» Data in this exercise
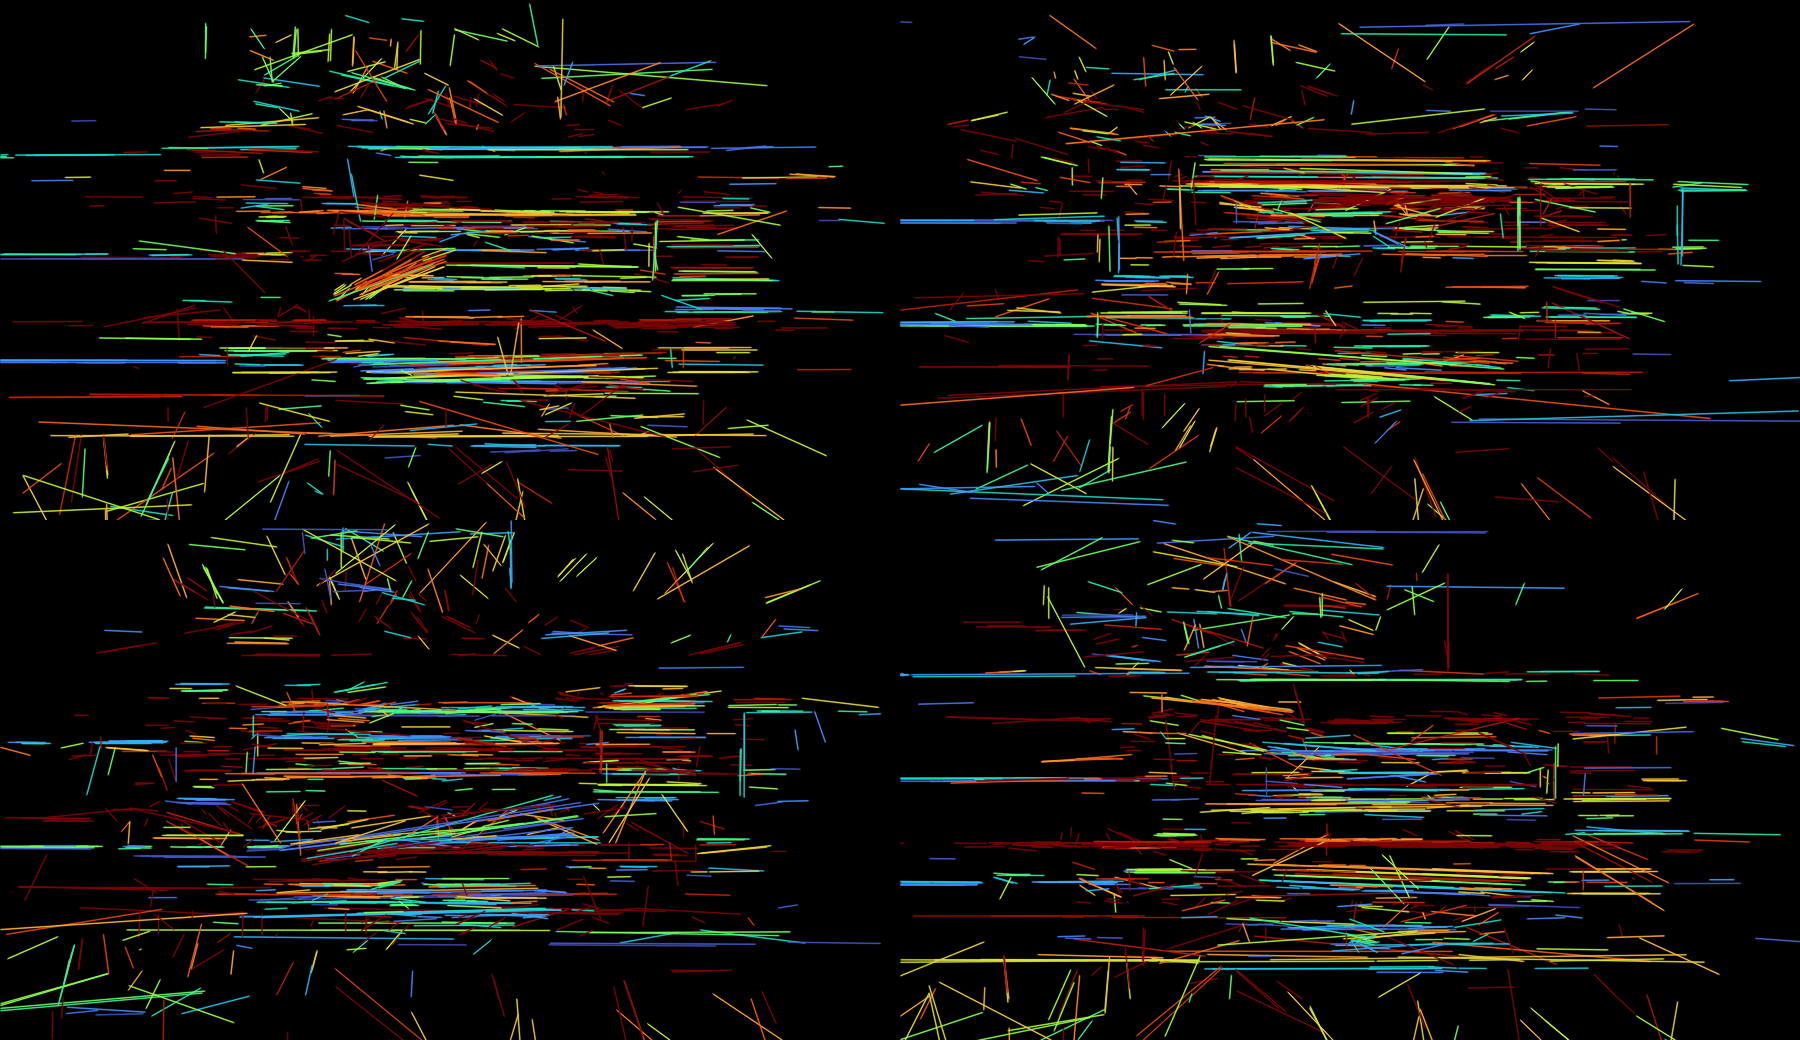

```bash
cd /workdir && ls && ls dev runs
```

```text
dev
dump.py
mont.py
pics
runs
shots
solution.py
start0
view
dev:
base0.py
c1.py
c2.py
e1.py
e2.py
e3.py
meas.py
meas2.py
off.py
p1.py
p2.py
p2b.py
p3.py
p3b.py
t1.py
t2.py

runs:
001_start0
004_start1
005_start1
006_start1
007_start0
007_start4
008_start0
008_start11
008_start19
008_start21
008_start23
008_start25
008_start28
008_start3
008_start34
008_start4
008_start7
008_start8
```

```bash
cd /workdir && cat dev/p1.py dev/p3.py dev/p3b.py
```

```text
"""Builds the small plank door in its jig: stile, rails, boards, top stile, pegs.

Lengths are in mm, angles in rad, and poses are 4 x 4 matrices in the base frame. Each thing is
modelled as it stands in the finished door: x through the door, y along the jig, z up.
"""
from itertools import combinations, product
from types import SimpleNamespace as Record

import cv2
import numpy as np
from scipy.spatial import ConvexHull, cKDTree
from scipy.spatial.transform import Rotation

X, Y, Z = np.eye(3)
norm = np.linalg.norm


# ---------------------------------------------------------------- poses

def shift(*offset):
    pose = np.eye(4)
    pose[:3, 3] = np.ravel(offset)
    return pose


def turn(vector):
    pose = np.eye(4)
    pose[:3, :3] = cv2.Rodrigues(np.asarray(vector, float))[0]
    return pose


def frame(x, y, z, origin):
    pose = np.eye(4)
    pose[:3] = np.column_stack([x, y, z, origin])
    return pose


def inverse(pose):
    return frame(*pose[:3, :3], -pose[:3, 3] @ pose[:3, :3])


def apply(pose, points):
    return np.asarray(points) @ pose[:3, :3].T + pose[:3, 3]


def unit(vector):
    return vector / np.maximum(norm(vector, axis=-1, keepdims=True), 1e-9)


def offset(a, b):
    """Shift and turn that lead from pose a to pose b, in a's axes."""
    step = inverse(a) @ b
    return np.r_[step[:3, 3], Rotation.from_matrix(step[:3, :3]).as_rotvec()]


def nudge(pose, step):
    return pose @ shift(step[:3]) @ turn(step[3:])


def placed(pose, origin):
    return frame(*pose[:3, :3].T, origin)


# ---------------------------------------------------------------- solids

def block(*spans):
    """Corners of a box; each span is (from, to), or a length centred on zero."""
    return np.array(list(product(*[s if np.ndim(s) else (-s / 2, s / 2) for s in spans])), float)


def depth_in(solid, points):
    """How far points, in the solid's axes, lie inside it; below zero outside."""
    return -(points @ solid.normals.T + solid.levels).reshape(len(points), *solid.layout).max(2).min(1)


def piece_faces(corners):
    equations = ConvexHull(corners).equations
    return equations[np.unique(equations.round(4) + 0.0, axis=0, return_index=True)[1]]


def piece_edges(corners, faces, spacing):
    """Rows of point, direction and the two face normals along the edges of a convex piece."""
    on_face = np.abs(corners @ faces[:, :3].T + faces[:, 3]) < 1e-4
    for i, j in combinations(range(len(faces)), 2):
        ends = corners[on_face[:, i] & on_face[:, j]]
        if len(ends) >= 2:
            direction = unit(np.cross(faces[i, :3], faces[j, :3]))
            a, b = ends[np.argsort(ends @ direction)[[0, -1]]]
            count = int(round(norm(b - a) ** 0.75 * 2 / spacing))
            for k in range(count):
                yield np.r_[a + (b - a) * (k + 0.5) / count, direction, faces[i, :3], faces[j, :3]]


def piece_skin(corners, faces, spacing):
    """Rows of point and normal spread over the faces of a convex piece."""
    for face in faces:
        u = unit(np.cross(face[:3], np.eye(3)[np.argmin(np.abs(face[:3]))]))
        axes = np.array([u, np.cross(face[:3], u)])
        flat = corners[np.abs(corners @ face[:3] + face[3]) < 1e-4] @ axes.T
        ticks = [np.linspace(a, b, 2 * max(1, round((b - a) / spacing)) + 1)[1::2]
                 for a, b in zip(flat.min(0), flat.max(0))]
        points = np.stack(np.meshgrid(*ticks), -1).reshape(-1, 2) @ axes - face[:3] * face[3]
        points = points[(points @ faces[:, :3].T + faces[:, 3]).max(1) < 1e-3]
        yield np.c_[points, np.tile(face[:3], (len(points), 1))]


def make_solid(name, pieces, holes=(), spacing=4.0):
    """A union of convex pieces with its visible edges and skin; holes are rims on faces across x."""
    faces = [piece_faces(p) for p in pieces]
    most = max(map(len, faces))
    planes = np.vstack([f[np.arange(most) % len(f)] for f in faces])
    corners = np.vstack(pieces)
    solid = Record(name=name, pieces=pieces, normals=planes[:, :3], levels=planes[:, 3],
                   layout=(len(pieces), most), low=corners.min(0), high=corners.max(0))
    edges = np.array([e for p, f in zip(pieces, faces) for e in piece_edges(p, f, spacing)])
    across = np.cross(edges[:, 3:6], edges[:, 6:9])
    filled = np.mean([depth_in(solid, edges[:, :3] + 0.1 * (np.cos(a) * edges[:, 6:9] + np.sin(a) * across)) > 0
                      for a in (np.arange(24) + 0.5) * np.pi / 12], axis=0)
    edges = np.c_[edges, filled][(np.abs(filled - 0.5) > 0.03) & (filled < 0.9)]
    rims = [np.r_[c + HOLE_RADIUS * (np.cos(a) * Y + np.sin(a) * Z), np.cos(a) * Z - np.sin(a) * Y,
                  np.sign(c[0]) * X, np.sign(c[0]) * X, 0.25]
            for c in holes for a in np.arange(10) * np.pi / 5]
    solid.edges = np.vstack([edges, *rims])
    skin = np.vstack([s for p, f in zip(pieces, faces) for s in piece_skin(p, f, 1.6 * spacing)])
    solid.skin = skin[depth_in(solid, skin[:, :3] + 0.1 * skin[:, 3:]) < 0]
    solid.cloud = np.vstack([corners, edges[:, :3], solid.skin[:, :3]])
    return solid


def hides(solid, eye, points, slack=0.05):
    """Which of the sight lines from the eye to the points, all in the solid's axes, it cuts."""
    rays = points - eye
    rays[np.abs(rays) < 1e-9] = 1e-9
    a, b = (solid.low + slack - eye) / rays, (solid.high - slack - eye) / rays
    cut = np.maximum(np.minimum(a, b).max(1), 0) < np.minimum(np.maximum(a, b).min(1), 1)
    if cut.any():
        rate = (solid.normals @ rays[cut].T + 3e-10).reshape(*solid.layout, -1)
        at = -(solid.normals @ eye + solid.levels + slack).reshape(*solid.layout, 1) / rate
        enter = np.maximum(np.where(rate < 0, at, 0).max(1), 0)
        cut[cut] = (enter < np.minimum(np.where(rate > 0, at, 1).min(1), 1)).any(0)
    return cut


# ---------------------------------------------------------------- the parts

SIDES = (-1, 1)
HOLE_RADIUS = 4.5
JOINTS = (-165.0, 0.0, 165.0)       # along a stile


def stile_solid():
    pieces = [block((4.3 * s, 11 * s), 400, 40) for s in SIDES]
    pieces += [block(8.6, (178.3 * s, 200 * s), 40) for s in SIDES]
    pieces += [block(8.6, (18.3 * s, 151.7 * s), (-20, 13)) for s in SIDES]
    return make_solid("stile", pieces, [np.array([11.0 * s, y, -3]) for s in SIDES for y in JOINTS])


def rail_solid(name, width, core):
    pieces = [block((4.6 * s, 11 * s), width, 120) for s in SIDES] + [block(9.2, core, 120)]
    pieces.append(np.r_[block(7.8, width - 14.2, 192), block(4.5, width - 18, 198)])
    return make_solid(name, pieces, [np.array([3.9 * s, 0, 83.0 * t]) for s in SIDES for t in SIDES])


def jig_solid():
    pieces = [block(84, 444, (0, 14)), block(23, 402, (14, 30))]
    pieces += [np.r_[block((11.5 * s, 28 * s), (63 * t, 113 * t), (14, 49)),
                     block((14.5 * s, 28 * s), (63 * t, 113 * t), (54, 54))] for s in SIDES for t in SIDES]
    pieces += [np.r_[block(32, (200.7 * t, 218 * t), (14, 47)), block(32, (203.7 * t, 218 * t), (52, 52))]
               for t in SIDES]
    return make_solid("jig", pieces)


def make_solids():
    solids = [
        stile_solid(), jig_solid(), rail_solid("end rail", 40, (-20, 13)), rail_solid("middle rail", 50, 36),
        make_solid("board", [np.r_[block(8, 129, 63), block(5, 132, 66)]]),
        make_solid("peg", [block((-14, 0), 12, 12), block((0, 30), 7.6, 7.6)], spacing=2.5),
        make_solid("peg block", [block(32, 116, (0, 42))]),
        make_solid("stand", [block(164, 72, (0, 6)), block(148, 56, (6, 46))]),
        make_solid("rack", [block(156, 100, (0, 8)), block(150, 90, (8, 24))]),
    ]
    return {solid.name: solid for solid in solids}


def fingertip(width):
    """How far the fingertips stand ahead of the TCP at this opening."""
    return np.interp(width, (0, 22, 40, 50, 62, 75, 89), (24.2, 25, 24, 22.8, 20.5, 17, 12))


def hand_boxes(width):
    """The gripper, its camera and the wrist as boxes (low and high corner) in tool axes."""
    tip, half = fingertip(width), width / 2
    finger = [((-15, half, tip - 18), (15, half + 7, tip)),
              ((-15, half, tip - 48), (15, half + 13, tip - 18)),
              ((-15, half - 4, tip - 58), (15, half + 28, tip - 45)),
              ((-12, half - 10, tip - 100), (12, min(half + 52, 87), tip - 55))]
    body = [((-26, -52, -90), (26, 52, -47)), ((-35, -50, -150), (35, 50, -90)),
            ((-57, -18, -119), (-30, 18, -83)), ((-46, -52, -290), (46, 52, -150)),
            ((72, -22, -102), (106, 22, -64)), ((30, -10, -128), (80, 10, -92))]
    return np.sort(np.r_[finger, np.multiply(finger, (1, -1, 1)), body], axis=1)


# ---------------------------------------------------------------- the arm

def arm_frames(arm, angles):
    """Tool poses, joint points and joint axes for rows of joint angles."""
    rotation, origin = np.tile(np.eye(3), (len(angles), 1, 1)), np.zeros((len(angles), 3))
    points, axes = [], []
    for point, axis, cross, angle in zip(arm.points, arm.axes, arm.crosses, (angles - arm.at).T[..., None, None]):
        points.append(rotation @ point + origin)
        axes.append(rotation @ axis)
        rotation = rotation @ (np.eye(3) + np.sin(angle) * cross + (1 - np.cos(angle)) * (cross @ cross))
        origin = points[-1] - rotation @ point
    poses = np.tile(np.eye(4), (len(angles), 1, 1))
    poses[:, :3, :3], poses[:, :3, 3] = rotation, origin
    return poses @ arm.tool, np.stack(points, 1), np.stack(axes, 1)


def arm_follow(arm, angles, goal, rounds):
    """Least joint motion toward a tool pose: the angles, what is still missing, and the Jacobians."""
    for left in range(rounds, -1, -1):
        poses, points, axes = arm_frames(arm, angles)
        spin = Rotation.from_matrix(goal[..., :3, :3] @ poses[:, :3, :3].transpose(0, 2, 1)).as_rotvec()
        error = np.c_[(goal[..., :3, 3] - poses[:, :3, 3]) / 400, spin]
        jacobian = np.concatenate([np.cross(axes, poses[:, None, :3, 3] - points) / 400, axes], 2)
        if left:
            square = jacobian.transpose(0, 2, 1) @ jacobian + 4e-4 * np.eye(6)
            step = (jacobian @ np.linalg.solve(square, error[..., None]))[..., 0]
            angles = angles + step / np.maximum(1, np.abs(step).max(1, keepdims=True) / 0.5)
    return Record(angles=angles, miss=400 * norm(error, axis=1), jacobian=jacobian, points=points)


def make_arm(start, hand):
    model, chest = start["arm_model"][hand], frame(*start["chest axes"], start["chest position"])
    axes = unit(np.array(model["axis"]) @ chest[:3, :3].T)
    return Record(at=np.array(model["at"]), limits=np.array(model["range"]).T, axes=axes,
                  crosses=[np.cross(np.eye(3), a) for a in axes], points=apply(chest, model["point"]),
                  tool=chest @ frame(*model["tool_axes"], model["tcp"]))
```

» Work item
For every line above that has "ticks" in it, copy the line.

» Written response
        ticks = [np.linspace(a, b, 2 * max(1, round((b - a) / spacing)) + 1)[1::2]
        points = np.stack(np.meshgrid(*ticks), -1).reshape(-1, 2) @ axes - face[:3] * face[3]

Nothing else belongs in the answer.